Graphical representation of the $d$-wave charge compressibility. A spring denotes two interactions, the electron-electron interaction (wavy line) and the electron-phonon interaction (dashed line), and the corresponding form factors at the vertex (open circle) are $d_{\mathbf{k}}$ and $g_{\mathrm{ph}}{d}_{\mathbf{k}}$, respectively.
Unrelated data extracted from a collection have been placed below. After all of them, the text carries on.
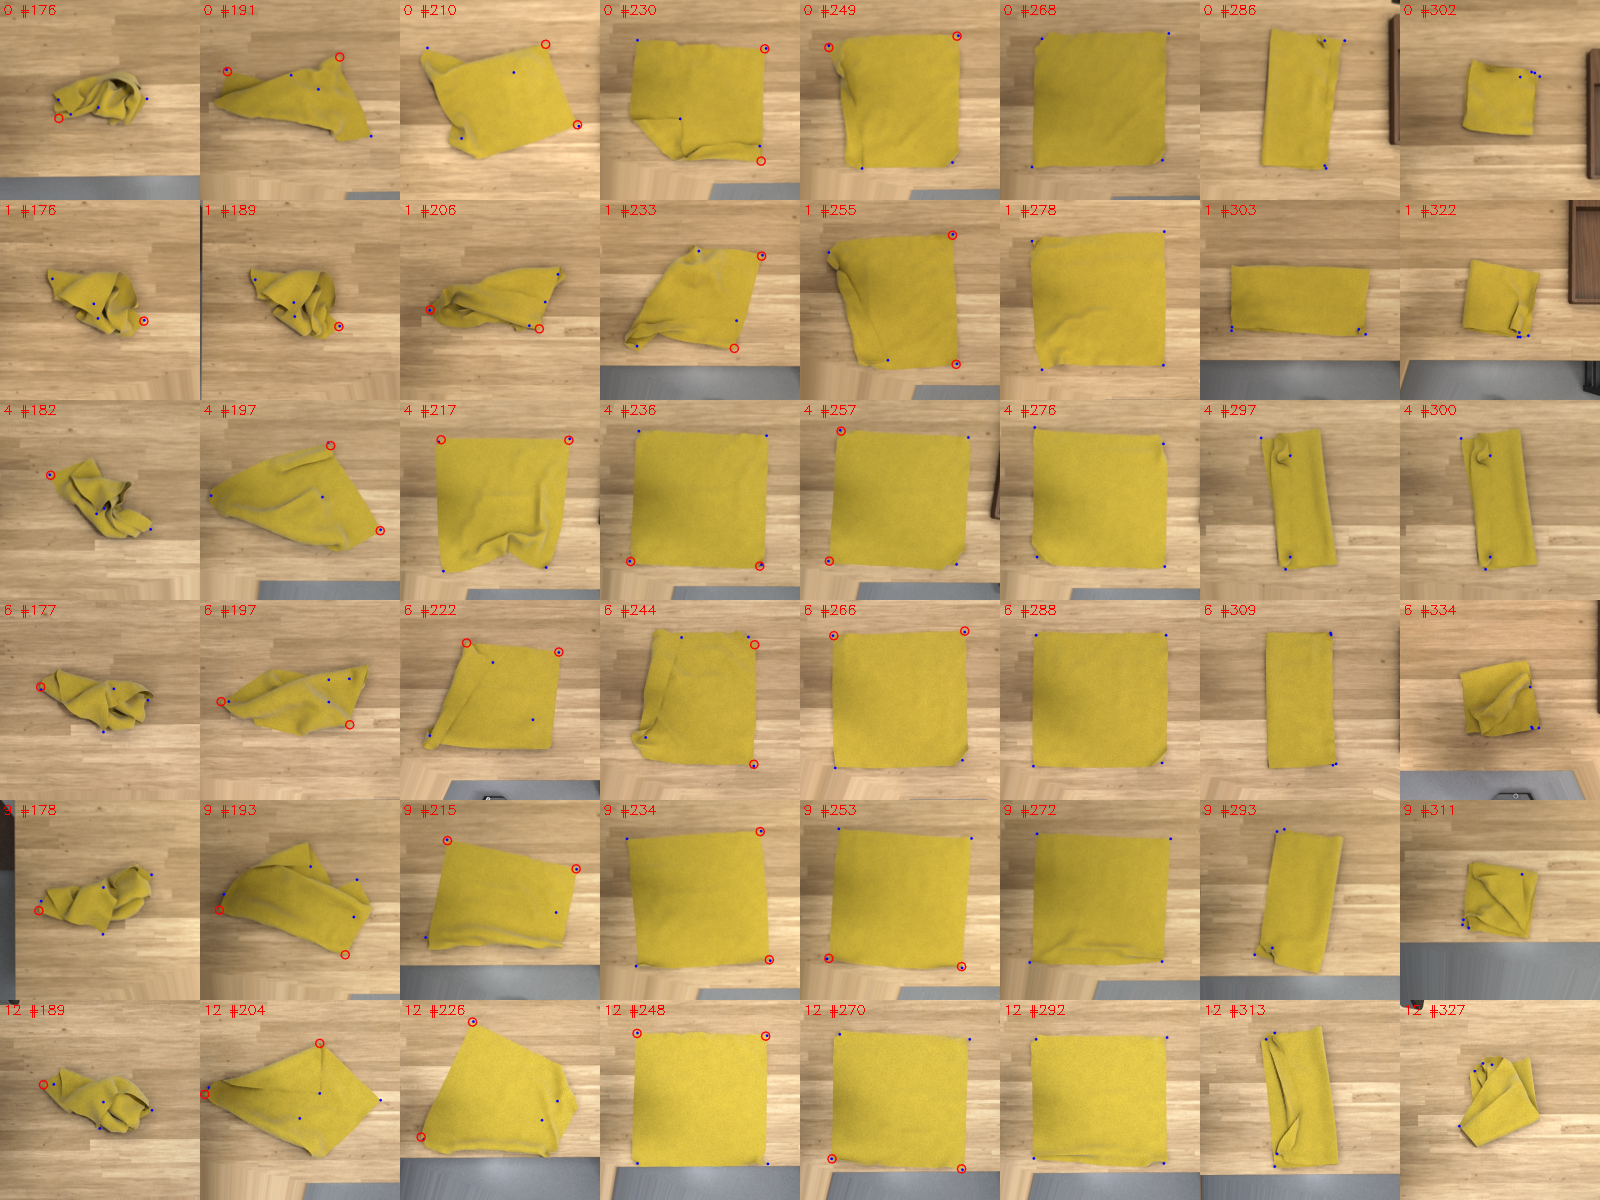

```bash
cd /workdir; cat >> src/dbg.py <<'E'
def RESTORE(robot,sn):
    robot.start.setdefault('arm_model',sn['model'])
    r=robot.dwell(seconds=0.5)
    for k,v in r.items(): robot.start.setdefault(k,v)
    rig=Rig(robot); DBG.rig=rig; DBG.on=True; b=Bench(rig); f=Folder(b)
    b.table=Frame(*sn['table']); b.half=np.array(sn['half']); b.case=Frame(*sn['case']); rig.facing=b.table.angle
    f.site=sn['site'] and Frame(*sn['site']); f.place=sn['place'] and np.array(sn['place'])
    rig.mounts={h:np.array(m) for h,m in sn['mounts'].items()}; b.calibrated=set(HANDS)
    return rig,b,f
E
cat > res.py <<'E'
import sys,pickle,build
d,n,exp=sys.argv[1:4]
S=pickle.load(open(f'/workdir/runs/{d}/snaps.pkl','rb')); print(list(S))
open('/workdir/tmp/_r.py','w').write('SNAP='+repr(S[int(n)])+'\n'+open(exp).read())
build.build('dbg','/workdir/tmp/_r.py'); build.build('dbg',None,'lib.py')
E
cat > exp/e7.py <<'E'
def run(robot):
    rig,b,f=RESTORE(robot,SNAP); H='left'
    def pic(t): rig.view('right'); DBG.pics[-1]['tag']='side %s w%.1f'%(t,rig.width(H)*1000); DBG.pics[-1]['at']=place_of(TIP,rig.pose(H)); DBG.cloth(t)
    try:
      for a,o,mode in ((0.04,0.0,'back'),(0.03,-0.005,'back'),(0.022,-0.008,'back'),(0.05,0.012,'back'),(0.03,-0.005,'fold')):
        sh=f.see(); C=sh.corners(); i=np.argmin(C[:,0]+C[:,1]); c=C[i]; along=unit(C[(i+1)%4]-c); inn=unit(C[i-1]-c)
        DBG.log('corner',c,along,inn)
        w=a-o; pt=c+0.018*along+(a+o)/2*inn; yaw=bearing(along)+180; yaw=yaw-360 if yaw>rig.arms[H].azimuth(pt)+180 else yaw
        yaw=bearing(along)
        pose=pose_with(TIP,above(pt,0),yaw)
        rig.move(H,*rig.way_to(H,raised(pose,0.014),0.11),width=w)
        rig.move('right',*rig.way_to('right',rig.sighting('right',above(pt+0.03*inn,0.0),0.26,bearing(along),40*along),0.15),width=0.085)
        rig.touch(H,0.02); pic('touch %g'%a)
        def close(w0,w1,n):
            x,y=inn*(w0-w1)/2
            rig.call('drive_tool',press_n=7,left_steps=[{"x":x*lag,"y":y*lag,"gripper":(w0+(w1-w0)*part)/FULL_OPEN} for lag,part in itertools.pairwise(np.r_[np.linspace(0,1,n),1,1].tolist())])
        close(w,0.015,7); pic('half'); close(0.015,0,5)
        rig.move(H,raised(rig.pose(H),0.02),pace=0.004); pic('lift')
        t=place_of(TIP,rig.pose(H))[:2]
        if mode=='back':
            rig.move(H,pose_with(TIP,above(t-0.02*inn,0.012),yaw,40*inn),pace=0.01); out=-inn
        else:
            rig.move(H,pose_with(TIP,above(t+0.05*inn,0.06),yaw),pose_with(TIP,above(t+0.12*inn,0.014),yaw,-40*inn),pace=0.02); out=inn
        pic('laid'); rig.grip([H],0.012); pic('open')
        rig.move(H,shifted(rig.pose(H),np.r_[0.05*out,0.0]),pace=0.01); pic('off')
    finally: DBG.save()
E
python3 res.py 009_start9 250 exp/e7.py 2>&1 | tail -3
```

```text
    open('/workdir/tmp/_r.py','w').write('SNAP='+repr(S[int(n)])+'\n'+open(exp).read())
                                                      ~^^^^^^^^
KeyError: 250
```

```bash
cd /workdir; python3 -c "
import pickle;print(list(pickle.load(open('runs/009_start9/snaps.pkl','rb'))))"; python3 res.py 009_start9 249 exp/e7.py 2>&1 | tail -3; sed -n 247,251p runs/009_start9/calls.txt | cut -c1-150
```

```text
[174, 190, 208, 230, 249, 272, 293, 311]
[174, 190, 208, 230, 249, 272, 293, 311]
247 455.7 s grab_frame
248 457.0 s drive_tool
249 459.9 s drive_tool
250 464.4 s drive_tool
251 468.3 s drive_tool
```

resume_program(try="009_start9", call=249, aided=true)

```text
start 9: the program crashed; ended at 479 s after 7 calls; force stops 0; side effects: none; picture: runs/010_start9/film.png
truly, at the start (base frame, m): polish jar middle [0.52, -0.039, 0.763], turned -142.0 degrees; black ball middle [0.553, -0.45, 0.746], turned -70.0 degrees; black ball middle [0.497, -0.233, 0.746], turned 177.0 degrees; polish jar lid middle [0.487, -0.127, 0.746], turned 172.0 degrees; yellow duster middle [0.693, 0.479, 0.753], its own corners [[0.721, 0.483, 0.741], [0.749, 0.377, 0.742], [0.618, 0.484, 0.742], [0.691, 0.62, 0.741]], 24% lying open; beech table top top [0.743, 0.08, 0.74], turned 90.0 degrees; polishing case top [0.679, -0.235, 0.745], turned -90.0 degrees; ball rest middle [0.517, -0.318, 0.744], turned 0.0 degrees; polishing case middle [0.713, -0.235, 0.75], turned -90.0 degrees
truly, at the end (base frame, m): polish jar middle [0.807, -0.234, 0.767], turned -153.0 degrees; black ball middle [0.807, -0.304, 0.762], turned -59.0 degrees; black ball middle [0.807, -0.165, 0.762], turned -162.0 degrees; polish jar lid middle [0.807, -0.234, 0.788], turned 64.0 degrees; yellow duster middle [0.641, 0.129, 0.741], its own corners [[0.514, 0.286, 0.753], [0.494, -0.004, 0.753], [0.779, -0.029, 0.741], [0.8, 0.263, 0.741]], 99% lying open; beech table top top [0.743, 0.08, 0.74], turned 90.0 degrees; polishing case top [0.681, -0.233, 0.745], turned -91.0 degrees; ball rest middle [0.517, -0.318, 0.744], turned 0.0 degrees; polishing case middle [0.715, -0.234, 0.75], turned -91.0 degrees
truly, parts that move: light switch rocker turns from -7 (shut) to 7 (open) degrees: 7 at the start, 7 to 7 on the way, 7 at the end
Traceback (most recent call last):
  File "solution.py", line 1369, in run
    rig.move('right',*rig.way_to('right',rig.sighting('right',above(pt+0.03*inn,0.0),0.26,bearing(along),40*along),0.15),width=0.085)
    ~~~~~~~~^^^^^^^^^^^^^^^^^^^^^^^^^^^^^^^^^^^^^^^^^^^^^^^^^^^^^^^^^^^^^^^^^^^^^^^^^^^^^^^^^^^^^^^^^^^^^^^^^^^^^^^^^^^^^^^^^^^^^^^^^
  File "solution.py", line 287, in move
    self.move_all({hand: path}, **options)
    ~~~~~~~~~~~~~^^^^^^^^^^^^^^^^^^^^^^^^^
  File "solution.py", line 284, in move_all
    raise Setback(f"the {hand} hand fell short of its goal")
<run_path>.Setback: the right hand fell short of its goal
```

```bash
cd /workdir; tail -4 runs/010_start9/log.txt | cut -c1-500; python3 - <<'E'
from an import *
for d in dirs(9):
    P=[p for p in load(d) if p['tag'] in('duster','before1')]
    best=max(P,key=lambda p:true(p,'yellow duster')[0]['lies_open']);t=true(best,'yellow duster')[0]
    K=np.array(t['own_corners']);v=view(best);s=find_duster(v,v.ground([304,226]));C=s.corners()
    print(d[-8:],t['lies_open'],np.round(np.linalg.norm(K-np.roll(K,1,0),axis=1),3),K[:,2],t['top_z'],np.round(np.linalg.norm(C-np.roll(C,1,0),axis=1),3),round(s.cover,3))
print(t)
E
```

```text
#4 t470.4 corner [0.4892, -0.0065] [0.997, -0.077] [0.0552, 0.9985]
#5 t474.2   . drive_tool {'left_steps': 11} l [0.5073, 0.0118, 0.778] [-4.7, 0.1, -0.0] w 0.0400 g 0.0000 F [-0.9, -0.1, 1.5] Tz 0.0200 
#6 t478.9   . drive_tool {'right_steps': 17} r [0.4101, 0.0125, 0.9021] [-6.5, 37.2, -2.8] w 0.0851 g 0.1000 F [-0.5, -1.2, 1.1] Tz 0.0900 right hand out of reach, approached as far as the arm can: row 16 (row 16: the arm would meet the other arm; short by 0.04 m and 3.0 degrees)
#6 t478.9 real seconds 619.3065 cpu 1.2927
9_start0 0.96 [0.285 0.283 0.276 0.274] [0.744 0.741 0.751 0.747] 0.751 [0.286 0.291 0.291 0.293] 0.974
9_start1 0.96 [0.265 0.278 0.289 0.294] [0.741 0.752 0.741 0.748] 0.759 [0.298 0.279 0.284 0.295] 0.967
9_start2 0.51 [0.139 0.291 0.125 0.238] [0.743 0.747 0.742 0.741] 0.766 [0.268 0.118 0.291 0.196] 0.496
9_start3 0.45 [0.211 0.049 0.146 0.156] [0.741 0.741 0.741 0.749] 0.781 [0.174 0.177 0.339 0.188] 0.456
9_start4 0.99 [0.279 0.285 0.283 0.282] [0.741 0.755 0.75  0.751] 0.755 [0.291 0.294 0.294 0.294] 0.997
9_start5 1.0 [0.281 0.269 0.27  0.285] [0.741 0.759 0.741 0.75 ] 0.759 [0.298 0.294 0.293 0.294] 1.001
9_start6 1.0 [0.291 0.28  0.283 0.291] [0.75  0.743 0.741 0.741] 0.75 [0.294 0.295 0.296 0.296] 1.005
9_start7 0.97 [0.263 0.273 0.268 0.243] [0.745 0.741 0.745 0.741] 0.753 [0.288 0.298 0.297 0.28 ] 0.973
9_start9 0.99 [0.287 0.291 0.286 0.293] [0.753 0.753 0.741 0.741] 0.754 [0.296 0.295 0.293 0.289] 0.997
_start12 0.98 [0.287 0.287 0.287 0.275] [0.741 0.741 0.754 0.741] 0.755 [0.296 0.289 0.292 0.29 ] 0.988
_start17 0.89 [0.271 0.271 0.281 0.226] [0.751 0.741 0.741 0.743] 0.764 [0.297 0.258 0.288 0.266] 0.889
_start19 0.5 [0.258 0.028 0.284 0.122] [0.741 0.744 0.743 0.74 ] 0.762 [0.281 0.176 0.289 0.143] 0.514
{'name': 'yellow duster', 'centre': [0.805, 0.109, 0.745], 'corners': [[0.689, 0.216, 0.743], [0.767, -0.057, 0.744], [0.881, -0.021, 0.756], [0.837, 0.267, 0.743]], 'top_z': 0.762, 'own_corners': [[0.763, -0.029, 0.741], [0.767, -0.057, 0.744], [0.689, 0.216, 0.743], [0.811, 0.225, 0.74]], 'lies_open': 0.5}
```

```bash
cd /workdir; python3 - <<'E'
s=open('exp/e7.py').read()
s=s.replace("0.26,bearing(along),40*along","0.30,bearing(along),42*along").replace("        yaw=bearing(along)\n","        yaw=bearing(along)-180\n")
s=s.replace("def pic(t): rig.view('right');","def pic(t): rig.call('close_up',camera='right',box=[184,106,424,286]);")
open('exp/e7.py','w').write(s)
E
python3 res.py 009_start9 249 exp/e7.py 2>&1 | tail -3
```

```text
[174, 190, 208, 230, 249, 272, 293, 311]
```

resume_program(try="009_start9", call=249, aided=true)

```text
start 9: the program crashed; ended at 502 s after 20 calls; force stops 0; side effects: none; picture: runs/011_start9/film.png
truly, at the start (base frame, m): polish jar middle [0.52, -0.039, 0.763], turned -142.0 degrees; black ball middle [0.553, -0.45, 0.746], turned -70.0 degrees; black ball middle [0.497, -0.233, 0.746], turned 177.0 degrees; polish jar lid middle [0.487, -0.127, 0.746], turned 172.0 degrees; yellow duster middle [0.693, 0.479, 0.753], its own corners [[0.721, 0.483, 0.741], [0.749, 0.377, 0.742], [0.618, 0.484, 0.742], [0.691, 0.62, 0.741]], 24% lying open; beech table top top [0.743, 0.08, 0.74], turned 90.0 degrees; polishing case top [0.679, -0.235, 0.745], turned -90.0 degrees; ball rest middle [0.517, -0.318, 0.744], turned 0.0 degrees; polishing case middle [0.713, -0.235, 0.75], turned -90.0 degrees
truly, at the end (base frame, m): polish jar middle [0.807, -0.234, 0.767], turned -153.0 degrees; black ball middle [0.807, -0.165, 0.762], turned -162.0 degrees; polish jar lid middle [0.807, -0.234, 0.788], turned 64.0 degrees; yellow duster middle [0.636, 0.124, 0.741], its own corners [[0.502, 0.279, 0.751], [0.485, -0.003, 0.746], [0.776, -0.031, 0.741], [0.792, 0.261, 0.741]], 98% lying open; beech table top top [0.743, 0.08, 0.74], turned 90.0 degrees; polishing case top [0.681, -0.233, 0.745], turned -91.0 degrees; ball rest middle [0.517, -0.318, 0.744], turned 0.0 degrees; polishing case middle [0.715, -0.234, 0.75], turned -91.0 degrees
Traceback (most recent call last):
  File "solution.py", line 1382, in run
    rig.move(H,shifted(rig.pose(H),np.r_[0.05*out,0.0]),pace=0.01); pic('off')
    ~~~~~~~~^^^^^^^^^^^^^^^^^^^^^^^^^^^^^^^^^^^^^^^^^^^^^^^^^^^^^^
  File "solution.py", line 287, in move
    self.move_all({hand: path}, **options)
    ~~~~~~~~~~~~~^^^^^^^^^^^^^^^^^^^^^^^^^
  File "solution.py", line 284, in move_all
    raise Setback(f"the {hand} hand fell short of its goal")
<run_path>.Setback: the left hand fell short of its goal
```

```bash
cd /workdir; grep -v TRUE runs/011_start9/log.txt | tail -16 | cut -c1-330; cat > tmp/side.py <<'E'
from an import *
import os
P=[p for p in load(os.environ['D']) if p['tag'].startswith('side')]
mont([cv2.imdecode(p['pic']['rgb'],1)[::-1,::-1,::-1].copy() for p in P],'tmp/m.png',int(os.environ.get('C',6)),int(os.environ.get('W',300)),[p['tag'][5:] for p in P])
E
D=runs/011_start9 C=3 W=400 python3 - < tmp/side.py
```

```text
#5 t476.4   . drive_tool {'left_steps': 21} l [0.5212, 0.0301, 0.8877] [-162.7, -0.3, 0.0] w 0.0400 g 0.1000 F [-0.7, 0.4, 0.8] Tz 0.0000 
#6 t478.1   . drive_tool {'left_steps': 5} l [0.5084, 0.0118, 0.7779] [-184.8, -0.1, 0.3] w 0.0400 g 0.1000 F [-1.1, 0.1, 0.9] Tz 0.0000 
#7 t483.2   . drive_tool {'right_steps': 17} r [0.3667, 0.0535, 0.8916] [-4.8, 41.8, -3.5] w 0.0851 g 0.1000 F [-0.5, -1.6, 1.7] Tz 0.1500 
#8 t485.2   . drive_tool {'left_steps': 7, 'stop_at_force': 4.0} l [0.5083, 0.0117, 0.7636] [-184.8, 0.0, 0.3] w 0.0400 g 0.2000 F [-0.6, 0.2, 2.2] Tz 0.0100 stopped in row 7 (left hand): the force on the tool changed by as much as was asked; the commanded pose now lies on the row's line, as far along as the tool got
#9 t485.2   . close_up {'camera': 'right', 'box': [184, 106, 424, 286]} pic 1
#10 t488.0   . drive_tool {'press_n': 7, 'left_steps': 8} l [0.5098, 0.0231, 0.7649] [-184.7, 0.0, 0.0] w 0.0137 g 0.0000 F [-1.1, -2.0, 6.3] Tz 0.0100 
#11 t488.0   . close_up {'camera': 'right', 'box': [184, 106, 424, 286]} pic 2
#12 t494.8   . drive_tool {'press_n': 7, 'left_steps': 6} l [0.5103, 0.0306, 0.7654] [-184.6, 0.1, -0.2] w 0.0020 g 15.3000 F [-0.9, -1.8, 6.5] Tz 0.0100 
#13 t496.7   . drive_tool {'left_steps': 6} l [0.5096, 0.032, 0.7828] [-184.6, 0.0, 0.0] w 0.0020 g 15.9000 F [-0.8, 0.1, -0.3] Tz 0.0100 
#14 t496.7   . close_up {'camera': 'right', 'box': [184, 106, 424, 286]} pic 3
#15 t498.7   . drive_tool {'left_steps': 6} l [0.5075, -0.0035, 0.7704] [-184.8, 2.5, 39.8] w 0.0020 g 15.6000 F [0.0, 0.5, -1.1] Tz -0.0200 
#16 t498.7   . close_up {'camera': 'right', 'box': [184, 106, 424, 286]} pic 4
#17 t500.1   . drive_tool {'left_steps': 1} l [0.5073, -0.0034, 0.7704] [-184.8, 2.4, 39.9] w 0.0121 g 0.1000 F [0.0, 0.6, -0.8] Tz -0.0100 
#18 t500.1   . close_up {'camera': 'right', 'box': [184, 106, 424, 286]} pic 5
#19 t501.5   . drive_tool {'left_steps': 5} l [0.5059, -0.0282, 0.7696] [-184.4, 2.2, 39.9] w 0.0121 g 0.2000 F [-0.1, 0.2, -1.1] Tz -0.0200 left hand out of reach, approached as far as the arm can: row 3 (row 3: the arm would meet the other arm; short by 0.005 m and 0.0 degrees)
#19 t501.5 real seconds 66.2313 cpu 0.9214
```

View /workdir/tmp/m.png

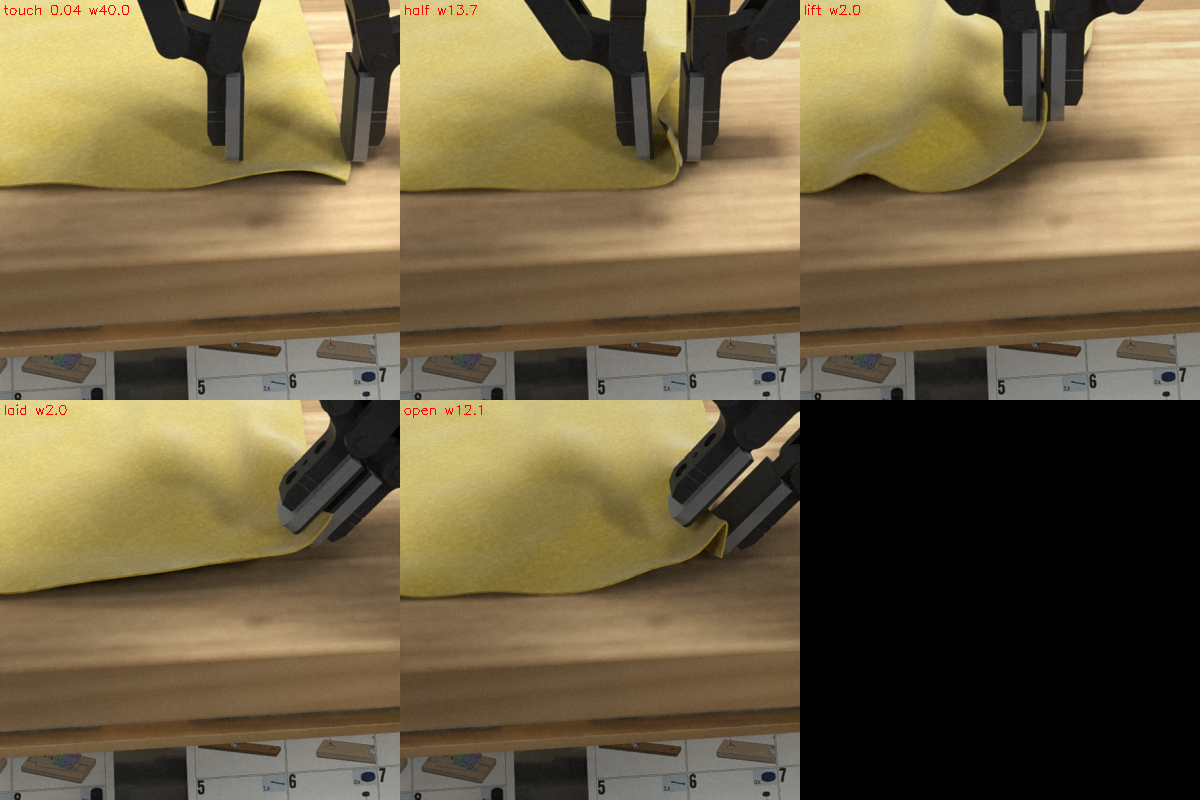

The shaded vertex is defined by the equality of the first and second line; the rest of the notation is the same as in Fig. 1.

Figure 6

(a) $\omega$ dependence of Im$\hspace{0.5em}{\chi }^{B_{1g}}(\omega )$ for a sequence of temperatures $T$ close to the $d$FSD instability at $T_c=0.098$ in the normal state at $\delta =0.10$. (b) Low-energy region of $S(\omega )$ near the $d$FSD instability. (c) Im$\hspace{0.5em}{\Pi }^{\mathit{dd}}(\omega )$ and (d) Re$\hspace{0.5em}{\Pi }^{\mathit{dd}}(\omega )$ as a function of $\omega$ for several values of $T$.

Figure 7

(a) $\omega$ dependence of $S(\omega )$ for a sequence of doping concentrations in the superconducting state at $T=0.001$; the actual value of $S(\omega )$ is obtained by multiplication with the factor indicated near each peak except for $\delta =0.50$. (b) $\omega$ dependence of Re$\hspace{0.5em}{\Pi }^{\mathit{dd}}(\omega )$ (solid line) and Im$\hspace{0.5em}{\Pi }^{\mathit{dd}}(\omega )$ (dashed line) at $\delta =0.25$ and $0.50$. (c) The peak position of $S(\omega )$ (solid circles) and its peak height (solid line) as a function of doping; also shown are the energies ${\omega }_{\mathrm{res}}$ (open circles); the $d$FSD instability occurs at ${\delta }_c=0.207$.

Figure 8

$\omega$ dependence of $S_{\mathrm{ph}}$ (a) and Re$\hspace{0.5em}{\mathrm{\Pi ̃}}^{\mathit{dd}}(\omega )$ (b) for several choices of temperatures in the normal state at $\delta =0.10$; the renormalized critical temperature of the $d$FSD instability is $T_c=0.126$. (c) Peak positions ${\omega }^{\mathrm{ph}}$ and ${\omega }_s^{\mathrm{ph}}(<{\omega }^{\mathrm{ph}})$ of $S_{\mathrm{ph}}(\omega )$ and their peak heights as a function of $T$.

Figure 9

(a) $\omega$ dependence of $S_{\mathrm{ph}}(\omega )$ for several choices of $\delta$ in the superconducting state at $T=0.001$; the actual value at $\delta =0.50$ is obtained by multiplying with a factor of 2. (b) $\omega$ dependence of Res$(\omega )$ for different $\delta$. (c) Peak positions ${\omega }^{\mathrm{ph}}$ and ${\omega }_s^{\mathrm{ph}}(<{\omega }^{\mathrm{ph}})$ of $S_{\mathrm{ph}}(\omega )$ as a function of $\delta$ together with their peak heights. The $d$FSD instability occurs at ${\delta }_c=0.233$.